The report  released Tuesday examined 11 police departments in 2013-2014, but was unable to include the state’s two largest police departments, the Omaha Police Department and the Lincoln Police Department, which refused to provide complete copies of their Taser policies or redacted police reports. The ACLU said it’s preparing a lawsuit to get the policies.

The ACLU said the Lincoln and Omaha police departments previously have provided information about their use of Tasers, but not this year. That means nearly three-quarters of a million Nebraskans live in cities that refuse to be transparent about their use of a weapon that can kill Americans, the ACLU said.

“The change in openness from the Omaha Police Department and the Lincoln Police Department should alarm residents,” ACLU of Nebraska Legal Director Amy Miller said. “The policies that guide our neighborhood cops shouldn’t be treated like military secrets.
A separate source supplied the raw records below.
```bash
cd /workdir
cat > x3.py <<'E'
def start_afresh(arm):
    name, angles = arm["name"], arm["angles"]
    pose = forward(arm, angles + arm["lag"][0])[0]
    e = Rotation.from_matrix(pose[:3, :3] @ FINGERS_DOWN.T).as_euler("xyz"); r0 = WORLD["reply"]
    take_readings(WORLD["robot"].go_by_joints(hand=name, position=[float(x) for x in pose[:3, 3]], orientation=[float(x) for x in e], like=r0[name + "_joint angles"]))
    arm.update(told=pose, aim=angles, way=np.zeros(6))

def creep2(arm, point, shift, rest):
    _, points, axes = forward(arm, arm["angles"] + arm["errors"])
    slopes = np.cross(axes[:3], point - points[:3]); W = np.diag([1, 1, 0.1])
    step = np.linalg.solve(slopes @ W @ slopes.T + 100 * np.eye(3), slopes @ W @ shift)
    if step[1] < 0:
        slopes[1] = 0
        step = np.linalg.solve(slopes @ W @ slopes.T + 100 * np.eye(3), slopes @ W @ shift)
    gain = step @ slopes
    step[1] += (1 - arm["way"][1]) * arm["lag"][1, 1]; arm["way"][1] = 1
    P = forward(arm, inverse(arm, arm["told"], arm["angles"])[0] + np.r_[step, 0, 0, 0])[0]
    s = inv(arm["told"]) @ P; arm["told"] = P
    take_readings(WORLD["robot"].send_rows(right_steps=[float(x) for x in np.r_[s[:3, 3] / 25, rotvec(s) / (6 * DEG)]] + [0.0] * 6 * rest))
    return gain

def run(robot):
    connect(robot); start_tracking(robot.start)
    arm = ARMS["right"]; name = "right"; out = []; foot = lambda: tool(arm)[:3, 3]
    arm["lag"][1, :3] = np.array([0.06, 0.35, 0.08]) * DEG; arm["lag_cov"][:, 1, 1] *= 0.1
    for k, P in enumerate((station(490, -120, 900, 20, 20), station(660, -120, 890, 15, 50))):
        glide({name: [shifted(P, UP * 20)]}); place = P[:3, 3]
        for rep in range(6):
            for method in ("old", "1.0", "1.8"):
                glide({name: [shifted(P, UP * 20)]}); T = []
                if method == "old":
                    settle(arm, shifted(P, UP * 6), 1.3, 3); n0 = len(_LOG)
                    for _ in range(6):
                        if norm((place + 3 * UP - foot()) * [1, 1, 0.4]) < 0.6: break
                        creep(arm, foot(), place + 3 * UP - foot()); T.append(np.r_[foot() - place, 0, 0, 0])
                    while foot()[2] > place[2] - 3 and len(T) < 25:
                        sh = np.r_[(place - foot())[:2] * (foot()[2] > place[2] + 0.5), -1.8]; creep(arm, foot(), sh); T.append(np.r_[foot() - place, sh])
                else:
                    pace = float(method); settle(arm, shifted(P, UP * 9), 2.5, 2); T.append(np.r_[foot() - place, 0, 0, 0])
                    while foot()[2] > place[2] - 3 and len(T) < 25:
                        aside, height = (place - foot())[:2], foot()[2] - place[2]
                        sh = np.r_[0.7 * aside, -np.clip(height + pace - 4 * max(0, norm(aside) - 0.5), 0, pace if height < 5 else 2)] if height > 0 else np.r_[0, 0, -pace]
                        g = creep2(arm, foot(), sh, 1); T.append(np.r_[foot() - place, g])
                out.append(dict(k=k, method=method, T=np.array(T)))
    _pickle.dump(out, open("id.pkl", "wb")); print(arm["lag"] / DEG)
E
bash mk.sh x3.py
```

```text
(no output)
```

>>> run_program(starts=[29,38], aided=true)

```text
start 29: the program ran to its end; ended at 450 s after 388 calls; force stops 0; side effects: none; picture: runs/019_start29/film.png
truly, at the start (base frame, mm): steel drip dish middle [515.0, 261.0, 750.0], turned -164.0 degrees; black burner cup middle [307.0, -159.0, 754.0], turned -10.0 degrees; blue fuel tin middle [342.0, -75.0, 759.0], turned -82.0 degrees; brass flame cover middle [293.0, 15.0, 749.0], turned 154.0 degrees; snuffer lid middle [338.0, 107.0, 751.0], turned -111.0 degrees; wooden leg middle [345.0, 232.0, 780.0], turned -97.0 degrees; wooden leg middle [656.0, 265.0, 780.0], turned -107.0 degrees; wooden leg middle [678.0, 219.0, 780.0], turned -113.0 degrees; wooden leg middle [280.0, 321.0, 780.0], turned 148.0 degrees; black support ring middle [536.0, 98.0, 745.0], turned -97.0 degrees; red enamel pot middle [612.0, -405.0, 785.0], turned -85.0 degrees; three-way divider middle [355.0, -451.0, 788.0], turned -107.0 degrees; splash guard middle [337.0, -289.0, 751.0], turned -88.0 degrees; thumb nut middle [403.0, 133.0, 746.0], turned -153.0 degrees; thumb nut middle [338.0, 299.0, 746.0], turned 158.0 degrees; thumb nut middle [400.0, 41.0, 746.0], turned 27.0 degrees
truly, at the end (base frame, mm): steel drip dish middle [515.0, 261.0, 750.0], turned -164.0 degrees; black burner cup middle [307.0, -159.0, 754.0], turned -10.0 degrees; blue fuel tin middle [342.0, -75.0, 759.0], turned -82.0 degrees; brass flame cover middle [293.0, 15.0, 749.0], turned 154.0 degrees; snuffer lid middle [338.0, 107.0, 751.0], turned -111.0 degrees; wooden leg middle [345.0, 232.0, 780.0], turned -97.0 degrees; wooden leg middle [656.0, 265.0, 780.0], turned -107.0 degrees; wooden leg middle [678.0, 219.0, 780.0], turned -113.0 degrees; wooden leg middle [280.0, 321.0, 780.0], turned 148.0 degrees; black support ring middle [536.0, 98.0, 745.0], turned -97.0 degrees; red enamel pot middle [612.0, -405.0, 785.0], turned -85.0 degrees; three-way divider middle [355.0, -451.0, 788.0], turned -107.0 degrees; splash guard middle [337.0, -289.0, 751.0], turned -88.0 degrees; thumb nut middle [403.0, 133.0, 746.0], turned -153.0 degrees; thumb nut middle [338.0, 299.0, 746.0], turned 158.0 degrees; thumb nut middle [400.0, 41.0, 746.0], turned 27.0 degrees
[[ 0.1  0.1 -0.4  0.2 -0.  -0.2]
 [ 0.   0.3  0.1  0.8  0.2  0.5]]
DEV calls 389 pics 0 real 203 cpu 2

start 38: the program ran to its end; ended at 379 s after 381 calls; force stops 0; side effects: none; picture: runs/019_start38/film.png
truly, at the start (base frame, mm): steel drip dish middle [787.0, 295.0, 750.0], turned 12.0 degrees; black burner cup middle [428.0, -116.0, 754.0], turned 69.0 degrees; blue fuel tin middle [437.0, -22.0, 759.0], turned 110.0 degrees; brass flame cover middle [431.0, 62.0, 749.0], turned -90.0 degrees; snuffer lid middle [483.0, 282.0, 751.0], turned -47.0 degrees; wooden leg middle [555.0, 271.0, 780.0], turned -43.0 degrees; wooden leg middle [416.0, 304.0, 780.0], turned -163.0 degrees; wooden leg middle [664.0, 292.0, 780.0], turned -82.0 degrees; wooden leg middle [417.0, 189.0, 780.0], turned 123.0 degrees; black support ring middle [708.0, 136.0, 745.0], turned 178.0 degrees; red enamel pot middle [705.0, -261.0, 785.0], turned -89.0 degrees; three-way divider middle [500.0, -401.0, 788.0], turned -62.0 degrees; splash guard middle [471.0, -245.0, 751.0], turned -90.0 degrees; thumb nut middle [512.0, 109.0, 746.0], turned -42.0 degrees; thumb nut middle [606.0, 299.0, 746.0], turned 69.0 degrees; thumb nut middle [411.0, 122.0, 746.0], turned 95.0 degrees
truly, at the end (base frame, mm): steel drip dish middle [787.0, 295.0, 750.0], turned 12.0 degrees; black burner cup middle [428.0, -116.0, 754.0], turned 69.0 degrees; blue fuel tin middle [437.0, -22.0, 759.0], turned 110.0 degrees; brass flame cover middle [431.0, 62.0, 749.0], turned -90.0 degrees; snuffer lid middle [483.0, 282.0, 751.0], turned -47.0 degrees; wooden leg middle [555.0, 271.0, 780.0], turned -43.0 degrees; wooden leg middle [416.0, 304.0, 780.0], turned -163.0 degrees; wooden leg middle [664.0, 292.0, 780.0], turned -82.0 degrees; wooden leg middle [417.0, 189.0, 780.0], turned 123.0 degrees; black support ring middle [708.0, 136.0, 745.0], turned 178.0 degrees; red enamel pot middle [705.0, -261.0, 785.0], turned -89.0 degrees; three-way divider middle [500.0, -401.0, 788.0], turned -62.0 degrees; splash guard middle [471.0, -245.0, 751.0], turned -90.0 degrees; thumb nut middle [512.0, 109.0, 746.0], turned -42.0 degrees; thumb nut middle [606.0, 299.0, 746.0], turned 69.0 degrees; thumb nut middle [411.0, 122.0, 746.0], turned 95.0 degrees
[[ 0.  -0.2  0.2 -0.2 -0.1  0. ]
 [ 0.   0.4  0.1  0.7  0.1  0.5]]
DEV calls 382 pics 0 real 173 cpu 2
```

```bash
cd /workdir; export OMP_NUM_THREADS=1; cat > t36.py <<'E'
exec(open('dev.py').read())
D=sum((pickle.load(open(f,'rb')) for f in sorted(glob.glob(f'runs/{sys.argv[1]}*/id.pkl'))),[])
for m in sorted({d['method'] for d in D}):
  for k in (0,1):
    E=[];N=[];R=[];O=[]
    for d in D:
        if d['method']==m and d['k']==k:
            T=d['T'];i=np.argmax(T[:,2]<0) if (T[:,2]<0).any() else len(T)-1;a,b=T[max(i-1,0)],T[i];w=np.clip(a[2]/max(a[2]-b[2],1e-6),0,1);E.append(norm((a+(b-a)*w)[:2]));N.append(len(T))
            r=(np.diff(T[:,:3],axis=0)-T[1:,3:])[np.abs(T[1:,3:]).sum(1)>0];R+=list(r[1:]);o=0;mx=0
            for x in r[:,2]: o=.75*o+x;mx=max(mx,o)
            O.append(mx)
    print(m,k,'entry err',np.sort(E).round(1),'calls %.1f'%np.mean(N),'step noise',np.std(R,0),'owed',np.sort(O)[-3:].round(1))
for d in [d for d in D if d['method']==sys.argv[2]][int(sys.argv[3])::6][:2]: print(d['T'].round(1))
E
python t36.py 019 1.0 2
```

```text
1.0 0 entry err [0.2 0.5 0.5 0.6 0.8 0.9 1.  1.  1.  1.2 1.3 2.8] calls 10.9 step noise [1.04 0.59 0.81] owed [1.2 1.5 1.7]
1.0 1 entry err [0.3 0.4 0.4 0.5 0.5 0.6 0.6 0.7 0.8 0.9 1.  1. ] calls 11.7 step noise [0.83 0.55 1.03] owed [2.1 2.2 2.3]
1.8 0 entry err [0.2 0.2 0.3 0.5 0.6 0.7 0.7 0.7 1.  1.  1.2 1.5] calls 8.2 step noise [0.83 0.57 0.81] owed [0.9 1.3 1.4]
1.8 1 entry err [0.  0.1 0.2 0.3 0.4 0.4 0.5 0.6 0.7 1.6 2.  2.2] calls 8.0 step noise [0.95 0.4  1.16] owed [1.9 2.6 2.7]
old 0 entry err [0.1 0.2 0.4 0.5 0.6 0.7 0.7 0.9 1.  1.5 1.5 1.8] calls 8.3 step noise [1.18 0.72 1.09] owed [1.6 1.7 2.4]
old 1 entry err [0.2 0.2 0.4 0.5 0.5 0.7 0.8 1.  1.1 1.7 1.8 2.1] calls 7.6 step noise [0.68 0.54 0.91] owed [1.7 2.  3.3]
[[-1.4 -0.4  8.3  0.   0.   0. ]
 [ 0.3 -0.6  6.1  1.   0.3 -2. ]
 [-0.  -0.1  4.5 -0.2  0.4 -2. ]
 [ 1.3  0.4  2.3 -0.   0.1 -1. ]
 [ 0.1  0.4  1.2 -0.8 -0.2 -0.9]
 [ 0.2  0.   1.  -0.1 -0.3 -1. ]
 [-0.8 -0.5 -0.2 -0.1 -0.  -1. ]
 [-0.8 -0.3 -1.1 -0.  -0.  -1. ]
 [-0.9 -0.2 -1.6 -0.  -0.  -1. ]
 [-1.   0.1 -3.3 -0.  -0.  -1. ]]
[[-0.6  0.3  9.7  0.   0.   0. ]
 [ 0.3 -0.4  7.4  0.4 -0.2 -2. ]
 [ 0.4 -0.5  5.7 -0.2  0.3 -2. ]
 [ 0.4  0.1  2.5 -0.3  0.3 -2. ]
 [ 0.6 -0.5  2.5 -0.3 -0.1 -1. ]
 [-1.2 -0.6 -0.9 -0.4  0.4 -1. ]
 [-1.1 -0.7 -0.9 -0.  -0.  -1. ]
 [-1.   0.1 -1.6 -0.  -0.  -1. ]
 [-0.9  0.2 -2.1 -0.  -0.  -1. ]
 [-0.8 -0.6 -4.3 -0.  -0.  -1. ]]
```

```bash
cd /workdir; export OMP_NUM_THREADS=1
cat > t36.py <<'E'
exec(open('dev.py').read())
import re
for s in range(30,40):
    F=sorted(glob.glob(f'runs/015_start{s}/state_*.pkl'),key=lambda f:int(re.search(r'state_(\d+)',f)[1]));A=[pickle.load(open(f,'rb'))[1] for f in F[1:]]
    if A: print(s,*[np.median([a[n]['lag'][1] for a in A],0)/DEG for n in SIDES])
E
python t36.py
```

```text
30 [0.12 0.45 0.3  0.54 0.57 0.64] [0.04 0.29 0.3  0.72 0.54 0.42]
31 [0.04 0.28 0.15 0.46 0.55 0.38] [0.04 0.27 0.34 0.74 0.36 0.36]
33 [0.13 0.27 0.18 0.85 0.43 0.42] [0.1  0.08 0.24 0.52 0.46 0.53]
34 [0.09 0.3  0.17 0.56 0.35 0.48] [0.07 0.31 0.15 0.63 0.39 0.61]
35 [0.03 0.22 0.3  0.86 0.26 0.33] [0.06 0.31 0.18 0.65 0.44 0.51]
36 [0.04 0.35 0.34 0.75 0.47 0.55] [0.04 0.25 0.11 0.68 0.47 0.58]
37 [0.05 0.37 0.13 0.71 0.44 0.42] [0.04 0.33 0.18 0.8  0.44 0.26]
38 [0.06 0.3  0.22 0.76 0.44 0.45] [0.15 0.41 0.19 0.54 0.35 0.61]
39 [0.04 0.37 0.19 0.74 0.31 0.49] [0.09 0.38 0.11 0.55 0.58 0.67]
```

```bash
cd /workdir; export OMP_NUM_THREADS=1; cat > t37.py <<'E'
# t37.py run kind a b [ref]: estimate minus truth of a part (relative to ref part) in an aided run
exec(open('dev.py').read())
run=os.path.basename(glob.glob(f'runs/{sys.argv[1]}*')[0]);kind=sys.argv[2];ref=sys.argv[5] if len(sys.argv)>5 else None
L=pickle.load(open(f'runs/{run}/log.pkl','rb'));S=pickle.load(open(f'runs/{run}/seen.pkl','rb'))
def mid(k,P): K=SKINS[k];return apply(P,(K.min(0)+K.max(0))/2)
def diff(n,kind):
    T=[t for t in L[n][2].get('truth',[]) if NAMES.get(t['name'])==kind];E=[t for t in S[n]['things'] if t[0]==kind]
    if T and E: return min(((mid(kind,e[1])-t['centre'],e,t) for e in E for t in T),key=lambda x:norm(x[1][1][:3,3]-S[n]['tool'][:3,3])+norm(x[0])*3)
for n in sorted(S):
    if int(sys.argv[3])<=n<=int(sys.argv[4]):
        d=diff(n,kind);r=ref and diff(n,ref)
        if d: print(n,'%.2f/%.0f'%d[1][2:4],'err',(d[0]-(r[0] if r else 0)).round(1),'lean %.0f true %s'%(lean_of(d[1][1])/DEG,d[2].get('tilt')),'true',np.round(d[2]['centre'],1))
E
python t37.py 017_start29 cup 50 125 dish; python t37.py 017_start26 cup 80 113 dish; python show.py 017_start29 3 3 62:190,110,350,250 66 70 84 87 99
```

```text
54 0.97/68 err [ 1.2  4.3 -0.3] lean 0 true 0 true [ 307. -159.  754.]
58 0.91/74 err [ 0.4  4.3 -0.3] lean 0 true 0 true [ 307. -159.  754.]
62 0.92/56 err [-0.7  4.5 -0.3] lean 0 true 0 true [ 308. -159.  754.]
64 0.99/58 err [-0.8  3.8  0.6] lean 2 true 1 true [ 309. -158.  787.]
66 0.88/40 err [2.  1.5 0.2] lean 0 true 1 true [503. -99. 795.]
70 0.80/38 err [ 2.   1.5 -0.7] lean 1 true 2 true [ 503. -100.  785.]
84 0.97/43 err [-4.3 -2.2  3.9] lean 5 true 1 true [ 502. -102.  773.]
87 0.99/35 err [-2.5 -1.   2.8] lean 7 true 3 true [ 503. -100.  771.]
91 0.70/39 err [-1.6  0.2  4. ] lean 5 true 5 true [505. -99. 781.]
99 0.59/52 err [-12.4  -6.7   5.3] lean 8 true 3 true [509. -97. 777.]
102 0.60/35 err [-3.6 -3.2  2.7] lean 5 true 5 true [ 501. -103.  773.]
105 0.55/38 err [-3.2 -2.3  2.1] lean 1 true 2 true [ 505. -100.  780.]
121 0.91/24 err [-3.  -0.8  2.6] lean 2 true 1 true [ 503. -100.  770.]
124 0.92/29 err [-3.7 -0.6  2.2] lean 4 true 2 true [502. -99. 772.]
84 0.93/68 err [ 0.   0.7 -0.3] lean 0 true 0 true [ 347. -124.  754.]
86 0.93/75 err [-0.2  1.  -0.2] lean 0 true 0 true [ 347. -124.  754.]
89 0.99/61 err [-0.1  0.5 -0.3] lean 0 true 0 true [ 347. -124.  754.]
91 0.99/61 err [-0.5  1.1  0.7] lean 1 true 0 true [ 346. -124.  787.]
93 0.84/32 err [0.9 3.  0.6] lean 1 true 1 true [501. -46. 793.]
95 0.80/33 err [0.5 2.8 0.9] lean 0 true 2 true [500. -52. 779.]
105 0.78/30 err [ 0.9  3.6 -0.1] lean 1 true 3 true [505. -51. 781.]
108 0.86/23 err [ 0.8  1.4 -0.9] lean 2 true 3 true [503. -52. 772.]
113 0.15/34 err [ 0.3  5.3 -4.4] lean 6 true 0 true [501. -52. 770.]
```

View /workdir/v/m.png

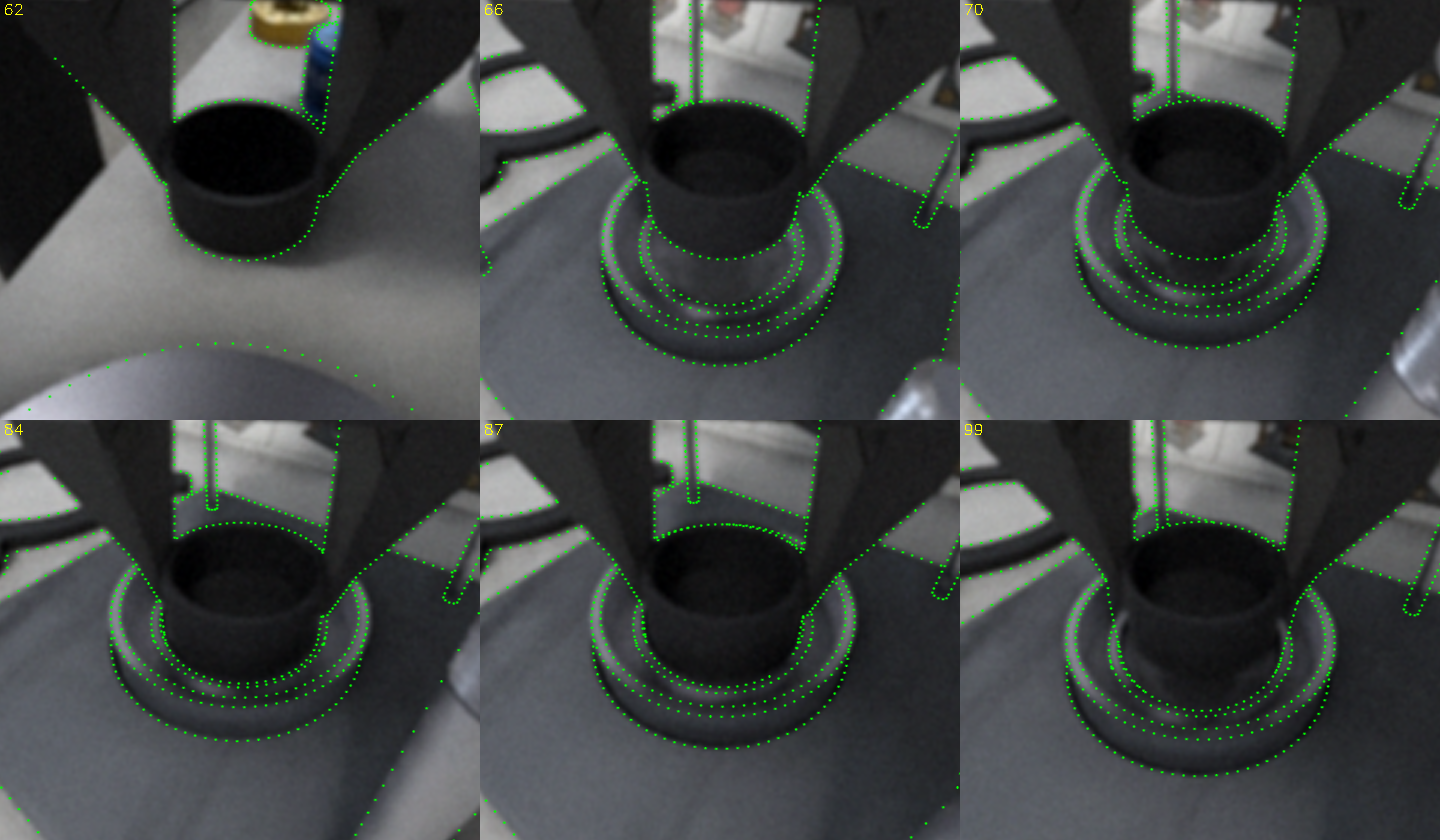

The growing trend of secrecy in local law enforcement needs to end.”

In a letter to the ACLU, the Omaha City Attorney’s office said it found 81 incidents where Tasers were used and 592 uses of force during the 17-month period the ACLU evaluated, but said it would charge the group $2,960 for the reports. The city refused to release several other types of police reports based on exemptions in state law for investigatory reports and confidential personnel information.

The city of Omaha also refused to release its policies and procedures on Taser use, saying the policies contain “strategic or tactical information,” but said it’s working on providing a redacted version. The city released information indicating Tasers were effective 76 percent of the time when they were used in 2013.

The Lincoln Police Department provided a heavily redacted copy of its current Taser policy and a complete 2009 policy. Lincoln Public Safety Director Tom Casady said the ACLU was denied copies of its use-of-force reports because the city doesn’t consider them public records, but provided a summary and blank use-of-force forms. The summary said Lincoln police used Taser guns 39 times during the 17-month period.

The ACLU evaluated how well departments comply with U.S. Department of Justice guidelines for using Tasers. For example, the feds say Tasers should not be used as coercion or punishment, but only if someone is exhibiting active aggression or resisting in a way that will injure themselves or others. The ACLU said about 65 percent of the incidents it examined didn’t involve active aggression or resistance likely to cause injury.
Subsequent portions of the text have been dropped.